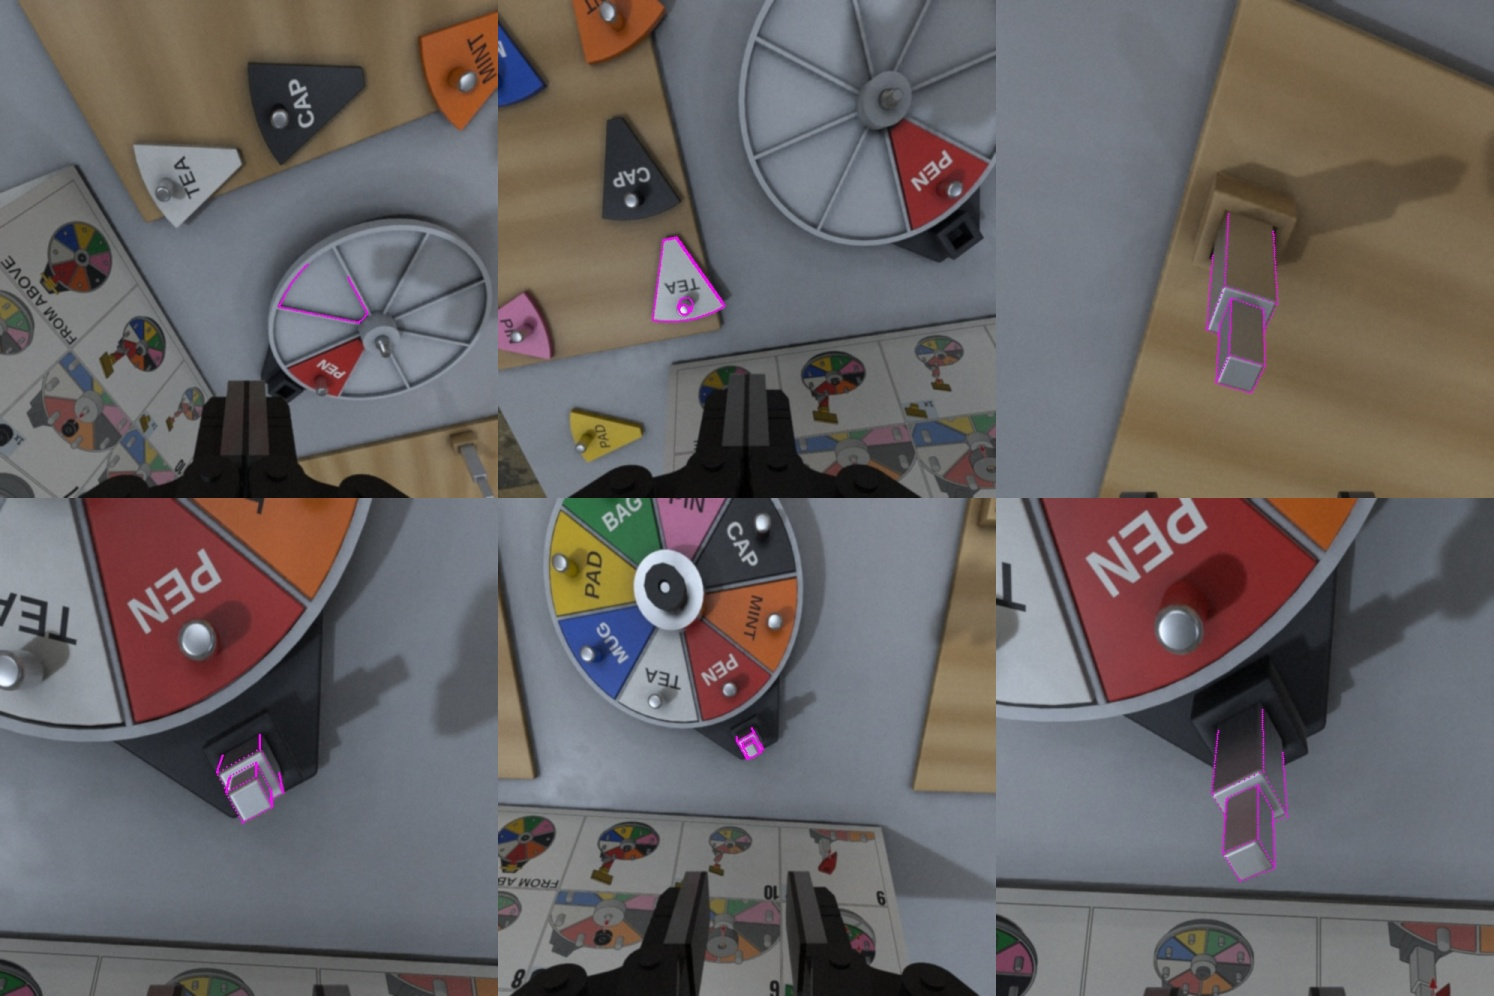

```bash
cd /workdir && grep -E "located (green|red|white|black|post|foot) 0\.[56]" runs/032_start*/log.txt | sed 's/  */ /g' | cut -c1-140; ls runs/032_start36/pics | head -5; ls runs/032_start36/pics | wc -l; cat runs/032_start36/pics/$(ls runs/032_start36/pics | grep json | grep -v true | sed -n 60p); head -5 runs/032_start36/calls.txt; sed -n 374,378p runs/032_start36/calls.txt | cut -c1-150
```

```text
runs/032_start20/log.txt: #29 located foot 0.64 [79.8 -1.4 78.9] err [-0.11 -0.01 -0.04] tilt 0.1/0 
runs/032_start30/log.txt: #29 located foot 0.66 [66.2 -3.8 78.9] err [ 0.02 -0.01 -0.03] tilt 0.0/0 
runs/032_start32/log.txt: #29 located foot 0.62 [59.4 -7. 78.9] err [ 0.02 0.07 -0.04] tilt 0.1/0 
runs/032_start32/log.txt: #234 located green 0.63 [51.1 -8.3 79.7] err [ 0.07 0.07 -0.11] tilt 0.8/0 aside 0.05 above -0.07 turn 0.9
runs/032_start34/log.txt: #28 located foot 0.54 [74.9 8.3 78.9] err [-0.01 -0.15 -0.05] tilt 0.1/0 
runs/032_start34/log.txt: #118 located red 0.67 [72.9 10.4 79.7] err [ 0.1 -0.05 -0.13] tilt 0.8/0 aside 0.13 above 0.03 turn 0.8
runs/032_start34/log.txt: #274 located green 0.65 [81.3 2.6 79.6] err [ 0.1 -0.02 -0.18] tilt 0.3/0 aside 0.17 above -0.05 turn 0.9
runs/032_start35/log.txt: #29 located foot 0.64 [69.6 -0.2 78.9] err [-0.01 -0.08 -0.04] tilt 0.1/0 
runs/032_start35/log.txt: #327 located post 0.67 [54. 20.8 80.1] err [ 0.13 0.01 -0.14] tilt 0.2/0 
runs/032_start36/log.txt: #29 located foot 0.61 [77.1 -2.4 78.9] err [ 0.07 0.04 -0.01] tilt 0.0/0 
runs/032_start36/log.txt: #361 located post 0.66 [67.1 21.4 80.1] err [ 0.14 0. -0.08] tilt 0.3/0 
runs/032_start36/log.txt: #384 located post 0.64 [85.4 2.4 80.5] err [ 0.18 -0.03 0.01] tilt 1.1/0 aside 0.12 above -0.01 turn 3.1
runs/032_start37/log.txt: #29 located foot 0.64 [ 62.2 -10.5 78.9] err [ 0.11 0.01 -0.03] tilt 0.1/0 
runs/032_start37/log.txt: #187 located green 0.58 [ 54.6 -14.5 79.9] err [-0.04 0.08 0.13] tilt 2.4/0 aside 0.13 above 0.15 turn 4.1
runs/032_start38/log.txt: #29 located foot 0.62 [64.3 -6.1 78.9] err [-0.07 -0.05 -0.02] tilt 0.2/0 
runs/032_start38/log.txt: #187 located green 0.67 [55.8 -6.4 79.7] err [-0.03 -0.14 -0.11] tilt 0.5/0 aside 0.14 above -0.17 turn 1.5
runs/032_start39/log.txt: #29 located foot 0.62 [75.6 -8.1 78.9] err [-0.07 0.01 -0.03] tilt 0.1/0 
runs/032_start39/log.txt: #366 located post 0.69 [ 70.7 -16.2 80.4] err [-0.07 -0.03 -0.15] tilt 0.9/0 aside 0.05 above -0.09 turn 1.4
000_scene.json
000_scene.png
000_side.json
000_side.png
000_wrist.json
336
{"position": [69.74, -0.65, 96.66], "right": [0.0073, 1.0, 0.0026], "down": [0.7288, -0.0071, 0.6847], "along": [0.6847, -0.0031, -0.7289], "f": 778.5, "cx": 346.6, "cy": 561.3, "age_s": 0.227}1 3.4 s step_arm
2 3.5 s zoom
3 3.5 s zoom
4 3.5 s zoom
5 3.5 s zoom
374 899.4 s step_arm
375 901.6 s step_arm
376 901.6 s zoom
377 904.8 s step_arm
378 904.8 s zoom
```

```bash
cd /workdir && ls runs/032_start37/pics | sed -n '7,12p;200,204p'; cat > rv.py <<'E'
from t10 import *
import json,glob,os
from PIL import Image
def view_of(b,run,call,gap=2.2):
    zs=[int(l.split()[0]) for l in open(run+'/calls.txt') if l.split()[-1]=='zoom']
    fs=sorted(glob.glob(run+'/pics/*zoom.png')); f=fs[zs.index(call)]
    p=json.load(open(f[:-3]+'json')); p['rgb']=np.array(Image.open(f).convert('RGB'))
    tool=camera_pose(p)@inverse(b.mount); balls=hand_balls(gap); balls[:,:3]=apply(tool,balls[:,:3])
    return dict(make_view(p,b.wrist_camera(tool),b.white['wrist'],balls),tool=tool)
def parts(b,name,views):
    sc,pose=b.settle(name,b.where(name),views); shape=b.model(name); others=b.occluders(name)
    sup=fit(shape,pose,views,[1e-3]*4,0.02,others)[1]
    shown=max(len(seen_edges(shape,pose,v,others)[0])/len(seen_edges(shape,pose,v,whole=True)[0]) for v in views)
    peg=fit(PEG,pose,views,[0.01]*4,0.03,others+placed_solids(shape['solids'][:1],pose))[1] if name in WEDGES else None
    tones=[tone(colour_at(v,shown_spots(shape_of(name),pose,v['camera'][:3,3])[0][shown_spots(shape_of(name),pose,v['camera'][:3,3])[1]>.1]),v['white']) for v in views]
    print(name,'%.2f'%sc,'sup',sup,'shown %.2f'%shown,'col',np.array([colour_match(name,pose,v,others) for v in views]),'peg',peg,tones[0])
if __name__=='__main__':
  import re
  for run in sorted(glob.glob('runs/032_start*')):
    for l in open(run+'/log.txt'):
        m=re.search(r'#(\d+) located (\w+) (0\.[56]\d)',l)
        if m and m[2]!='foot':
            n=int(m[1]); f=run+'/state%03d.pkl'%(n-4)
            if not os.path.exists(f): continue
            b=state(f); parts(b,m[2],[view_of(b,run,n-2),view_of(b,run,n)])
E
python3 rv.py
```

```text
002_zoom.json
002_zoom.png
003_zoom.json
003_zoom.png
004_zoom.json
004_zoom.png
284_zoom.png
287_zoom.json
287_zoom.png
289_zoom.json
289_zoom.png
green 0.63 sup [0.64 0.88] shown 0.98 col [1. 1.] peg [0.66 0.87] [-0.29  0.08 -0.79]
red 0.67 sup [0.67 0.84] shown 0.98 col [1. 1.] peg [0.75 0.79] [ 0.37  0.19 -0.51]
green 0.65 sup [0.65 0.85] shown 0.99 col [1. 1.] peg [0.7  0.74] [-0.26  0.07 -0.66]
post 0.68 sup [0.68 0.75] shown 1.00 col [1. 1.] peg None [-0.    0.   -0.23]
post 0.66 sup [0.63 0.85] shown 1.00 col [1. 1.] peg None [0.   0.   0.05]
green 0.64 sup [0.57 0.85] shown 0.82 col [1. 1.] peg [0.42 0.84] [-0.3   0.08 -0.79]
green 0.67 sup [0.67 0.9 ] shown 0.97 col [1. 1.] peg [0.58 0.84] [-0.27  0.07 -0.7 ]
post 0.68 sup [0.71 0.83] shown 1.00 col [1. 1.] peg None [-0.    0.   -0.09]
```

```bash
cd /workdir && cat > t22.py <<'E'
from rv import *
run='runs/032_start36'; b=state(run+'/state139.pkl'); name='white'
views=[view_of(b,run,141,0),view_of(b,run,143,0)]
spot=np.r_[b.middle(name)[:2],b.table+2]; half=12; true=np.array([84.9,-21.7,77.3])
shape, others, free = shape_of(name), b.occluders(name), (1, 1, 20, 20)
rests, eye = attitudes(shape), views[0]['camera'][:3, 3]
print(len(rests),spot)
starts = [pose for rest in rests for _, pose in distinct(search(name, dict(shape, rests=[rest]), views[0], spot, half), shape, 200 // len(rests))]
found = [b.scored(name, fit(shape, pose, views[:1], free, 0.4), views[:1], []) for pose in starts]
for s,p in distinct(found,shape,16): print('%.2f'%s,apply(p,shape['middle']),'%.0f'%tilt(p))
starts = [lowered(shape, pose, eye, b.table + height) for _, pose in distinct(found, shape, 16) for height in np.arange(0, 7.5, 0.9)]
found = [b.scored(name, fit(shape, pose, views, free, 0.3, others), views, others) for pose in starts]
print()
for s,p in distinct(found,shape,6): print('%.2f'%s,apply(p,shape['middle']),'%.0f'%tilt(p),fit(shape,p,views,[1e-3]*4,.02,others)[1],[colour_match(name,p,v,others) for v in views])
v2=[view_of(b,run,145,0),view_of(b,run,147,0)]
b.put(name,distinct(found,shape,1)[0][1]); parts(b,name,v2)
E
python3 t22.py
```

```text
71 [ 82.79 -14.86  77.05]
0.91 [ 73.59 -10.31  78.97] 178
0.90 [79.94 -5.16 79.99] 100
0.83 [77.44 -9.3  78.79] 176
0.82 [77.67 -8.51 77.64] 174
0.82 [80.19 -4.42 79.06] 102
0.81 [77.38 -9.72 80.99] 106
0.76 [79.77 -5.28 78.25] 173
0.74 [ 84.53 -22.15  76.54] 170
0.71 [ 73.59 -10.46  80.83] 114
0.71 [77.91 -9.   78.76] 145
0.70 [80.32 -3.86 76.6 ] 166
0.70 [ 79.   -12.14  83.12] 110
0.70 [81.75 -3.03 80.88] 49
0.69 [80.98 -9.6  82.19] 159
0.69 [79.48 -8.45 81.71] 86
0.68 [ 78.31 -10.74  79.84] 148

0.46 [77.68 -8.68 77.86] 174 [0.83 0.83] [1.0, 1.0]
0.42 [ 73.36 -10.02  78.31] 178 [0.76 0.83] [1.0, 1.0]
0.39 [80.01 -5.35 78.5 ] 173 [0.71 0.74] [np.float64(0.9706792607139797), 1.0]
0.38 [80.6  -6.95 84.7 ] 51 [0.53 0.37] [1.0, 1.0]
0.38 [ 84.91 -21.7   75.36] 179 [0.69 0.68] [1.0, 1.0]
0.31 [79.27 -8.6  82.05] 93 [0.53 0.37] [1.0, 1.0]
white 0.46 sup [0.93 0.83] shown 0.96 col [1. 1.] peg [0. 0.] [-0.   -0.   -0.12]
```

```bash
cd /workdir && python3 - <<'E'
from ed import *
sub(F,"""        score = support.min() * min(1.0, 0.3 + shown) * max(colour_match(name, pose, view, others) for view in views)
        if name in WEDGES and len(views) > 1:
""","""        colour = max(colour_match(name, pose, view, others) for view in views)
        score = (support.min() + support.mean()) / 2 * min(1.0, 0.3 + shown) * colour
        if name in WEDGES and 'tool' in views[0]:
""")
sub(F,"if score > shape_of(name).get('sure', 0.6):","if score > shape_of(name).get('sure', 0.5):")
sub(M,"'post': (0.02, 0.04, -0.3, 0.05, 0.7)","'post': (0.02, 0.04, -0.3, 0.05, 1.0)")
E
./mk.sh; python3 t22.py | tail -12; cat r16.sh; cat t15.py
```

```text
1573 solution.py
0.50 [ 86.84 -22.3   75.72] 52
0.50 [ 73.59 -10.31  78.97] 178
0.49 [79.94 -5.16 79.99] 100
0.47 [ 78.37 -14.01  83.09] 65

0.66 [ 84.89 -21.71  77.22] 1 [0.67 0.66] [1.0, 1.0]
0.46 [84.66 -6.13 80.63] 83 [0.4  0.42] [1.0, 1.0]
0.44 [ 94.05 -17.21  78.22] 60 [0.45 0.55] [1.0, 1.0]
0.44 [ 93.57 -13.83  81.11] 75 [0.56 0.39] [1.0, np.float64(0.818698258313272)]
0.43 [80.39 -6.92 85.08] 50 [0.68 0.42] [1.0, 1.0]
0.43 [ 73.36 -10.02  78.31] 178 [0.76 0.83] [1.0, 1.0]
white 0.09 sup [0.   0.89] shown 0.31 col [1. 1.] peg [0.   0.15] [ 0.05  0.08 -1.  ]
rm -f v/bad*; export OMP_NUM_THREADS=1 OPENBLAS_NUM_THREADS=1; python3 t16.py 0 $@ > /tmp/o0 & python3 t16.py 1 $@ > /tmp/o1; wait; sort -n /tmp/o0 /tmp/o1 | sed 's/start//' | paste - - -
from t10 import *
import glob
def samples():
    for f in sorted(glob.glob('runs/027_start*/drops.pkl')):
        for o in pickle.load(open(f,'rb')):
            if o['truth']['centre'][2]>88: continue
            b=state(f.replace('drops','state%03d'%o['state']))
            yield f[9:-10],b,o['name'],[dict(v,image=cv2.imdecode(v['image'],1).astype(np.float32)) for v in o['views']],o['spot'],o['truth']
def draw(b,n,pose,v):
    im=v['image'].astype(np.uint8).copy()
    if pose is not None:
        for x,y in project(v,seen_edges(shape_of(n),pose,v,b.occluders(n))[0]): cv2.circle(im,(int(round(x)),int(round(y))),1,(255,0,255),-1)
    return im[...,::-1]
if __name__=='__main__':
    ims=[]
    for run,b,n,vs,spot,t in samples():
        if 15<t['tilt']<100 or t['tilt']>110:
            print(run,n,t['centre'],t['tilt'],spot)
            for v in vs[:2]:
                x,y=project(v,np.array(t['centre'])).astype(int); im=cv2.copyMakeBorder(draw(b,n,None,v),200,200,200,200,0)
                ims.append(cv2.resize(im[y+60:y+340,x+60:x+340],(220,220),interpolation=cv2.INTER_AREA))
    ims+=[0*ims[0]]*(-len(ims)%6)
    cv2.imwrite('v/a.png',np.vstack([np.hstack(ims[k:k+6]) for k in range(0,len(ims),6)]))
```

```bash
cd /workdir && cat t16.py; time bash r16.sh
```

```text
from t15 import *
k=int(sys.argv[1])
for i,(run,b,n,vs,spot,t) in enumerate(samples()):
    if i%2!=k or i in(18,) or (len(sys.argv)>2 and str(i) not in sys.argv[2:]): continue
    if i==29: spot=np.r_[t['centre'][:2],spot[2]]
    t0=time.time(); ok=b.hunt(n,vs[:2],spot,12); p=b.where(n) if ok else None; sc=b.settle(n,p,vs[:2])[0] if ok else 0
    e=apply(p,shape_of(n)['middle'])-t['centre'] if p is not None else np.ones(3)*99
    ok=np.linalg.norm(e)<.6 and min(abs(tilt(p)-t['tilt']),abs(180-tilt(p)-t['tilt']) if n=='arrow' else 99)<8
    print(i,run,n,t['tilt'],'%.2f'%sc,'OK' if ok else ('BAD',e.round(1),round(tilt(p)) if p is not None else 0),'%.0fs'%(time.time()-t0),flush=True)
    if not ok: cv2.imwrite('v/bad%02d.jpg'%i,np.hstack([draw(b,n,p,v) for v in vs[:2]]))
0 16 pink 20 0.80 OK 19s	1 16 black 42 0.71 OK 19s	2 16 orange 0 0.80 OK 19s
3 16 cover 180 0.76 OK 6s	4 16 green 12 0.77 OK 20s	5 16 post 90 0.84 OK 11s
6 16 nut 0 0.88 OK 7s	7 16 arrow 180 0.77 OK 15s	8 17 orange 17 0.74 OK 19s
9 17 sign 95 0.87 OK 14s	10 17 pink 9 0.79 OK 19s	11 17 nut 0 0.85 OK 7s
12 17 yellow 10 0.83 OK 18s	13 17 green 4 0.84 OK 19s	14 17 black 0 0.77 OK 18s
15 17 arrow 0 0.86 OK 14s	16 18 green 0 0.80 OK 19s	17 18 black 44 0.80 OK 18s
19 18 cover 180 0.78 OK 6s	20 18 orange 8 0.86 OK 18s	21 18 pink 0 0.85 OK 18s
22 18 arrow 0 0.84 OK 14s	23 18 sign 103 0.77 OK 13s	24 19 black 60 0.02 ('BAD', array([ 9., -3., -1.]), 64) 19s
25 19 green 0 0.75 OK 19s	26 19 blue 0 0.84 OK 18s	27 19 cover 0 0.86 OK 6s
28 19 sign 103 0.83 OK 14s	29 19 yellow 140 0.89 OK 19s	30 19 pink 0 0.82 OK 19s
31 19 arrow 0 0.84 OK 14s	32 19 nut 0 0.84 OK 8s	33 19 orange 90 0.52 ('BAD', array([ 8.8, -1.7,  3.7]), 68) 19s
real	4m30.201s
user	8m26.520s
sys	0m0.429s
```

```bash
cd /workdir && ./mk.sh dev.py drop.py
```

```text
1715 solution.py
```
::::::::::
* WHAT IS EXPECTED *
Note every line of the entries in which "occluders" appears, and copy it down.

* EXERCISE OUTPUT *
    sc,pose=b.settle(name,b.where(name),views); shape=b.model(name); others=b.occluders(name)
shape, others, free = shape_of(name), b.occluders(name), (1, 1, 20, 20)
        for x,y in project(v,seen_edges(shape_of(n),pose,v,b.occluders(n))[0]): cv2.circle(im,(int(round(x)),int(round(y))),1,(255,0,255),-1)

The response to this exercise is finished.